UMA PROPOSTA PARA A REFORMA POLÍTICA GUINEENSE
 
É muito difícil acreditar que a esfera jurídica constitucional, por si só, seria capaz de resolver todos problemas da Guiné-Bissau. Houve várias tentativas de resolução de conflitos e (re)construção do Estado, tendo por base a “reforma constitucional” a partir do modelo português. A cultura de reprodução de modelos, inclusive o modelo de Estado proposto inicialmente pelo “movimento de libertação no poder”, que, embora defendesse a alteração radical das estruturas coloniais de poder, não conseguiu formular um modelo de Estado fora do referencial europeu, entendido como uma modernização, em que o “esgotamento da tradição” seria uma via política para o “desenvolvimento”. A construção do Estado guineense (numa vertente socialista, ainda que não assumida formalmente pelo movimento de libertação) pesou de maneira predominantemente forte, a ponto de se considerar as particularidades étnicas e regionais como problemas secundários que não poderiam ser confundidos com os “problemas gerais” de desenvolvimento e consolidação do Estado nacional. E, como consequência política, institucionalizou-se na Guiné-Bissau um “pensamento abstrato” acerca do caminho que deveria ser seguido, em que as etnicidades foram analisadas, em grande medida, de forma instrumental, ou seja, de cima para baixo. Isso porque apesar das ambições populares do movimento de libertação no poder, o modelo de Estado defendido era burguês.

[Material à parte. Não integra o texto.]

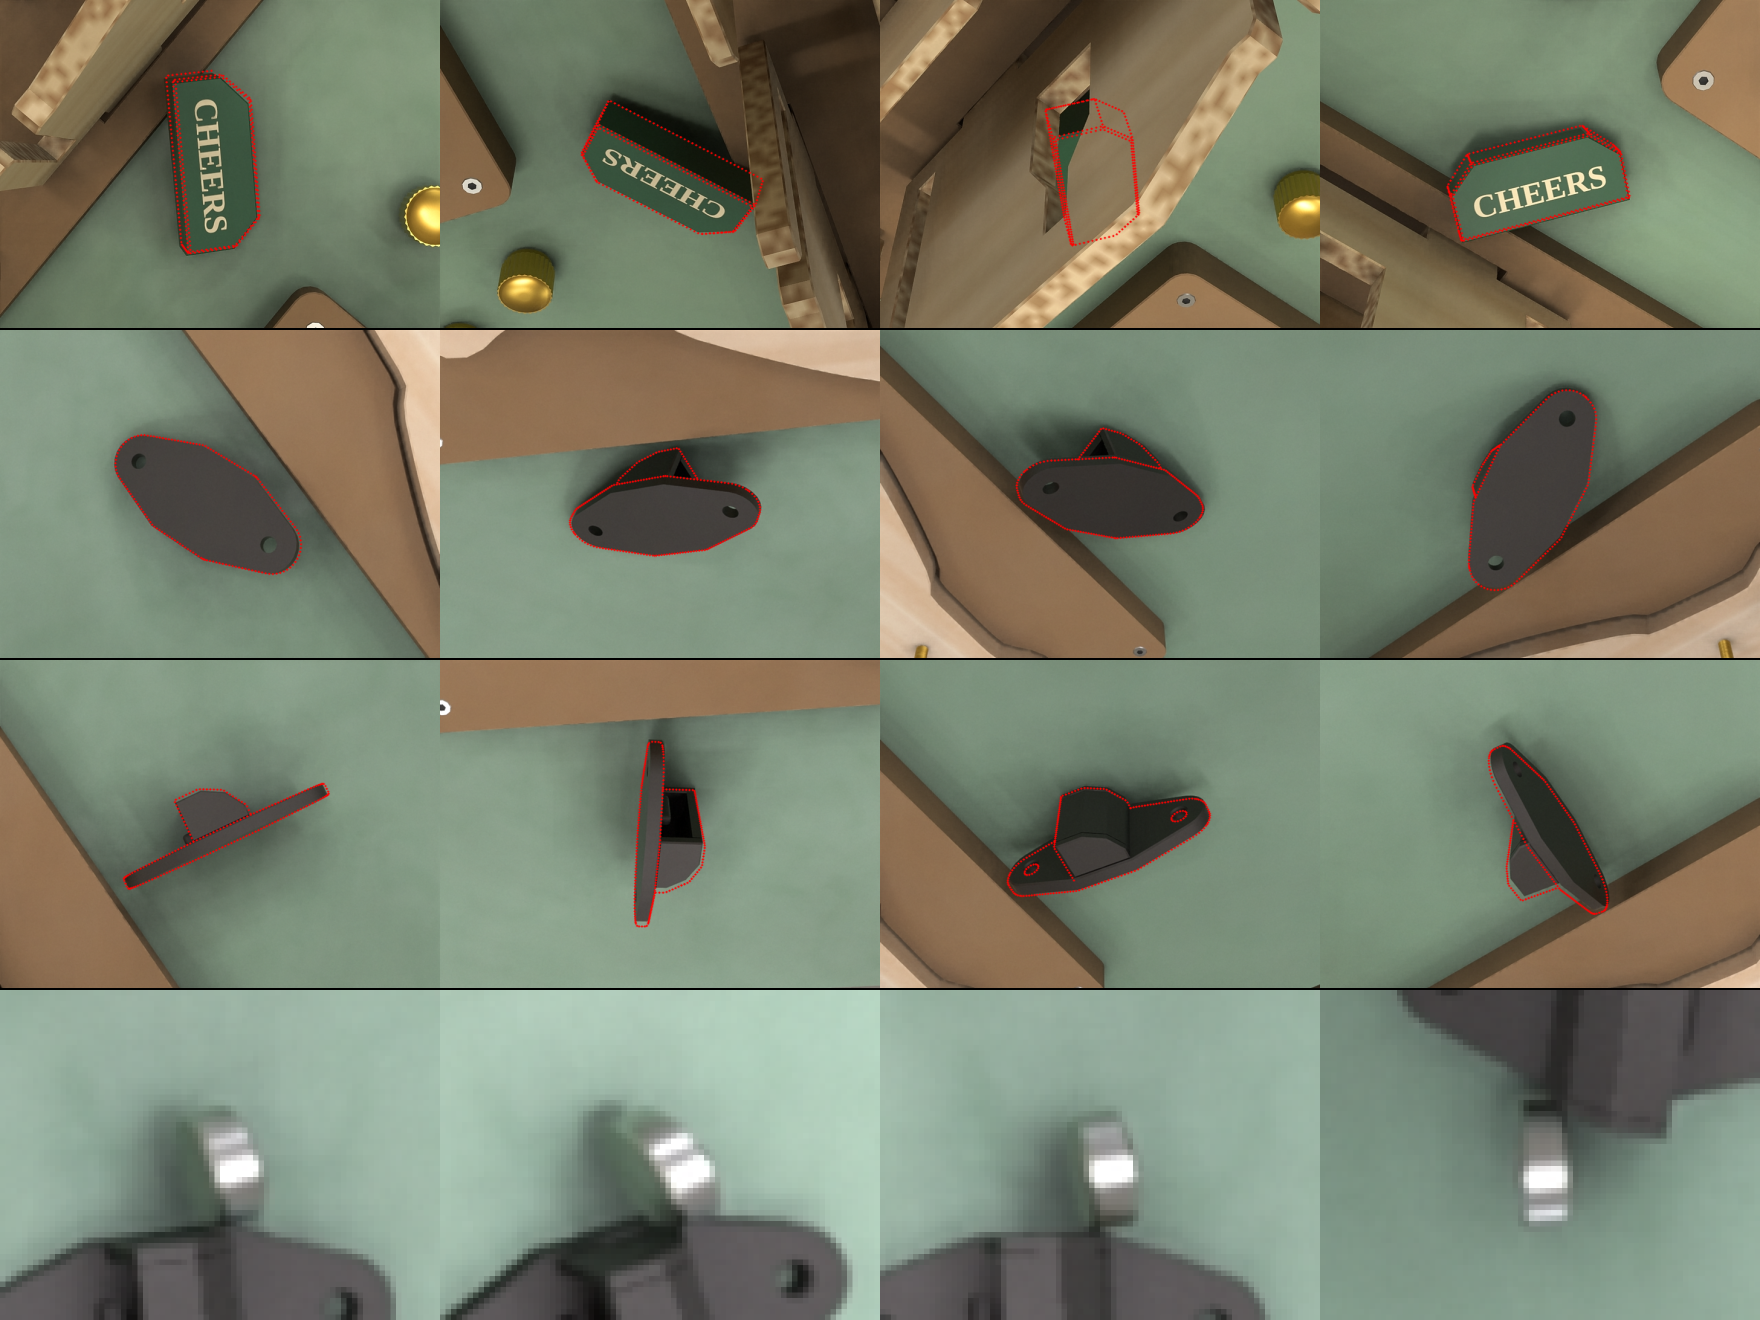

Deste modo, a presença de "djanbakusis" e "muros", saberes anteriores a luta de libertação e ao colonialismo, foram entendidas pelo movimento de libertação e durante a democratização como encarnação folclórica dos grupos étnicos em contraposição à modernização nos moldes estritamente constitucional europeia, mas de matriz colonial, não captando de forma precisa e adequada as diversas instancias e suas funções mediadoras nas relações entre a consagração ao “divino” e o “procedimento burocrático” na Guiné-Bissau, na atualidade.
 
O argumento que eu defendo é que “irans”, “djanbakusis” e “muros” sejam vistos também como instâncias que potencializam o enfrentamento da crise política através da articulação entre consagração ao “agrado” e procedimentos burocráticos estatais, isto é, entre Guiné formal e Guiné real. Por exemplo, em juramento constitucional, na cerimônia de tomada de posse dos membros do Executivo, do Legislativo e do Judiciário, ou mais concretamente, de presidente da república, do primeiro-ministro e presidente da assembleia nacional popular, eleitos pelo povo, o caráter sagrado de “irans”, “djanbakusis” e “muros” poderia ser articulado na medida em que sua violação é entendida por muitos guineenses como “sanção divino” pelo seu descumprimento em sociedade. Se, por um lado, a elite política “djinton” reconheça o caráter institucional de representação política constitucional e sua capacidade de resolução de problemas, por outro reconhece também seus limites operacionais, recorrendo frequentemente a “irans”, “djuanbakusis” e “muros” e às pessoas que supostamente detém o “poder simbólico”. A presença sagrada de “irans”, "djanbakusis" ou “muros” - que regimenta as normais e as relações étnicas e sociais na Guiné-Bissau - tem igual reconhecimento à semelhança do Estado na Guiné-Bissau, e deve ser considerado como uma alternativa para a reforma política. A crença compartilhada baseado em crenças locais e suas implicações para a mudança política não enfraquece os princípios do Estado democrático, mas sim, poderá constituir-se num ponto nodal com capacidade de facilitar o desenvolvimento da cultura de prestação de conta, impondo, assim, limites em defesa aos princípios da administração dos recursos públicos. Seria uma forma simples na qual ficaríamos a saber se tais poderes simbólicos da etnicidade guineense funcionam na esfera estatal formal como ocorre no "mundo da vida".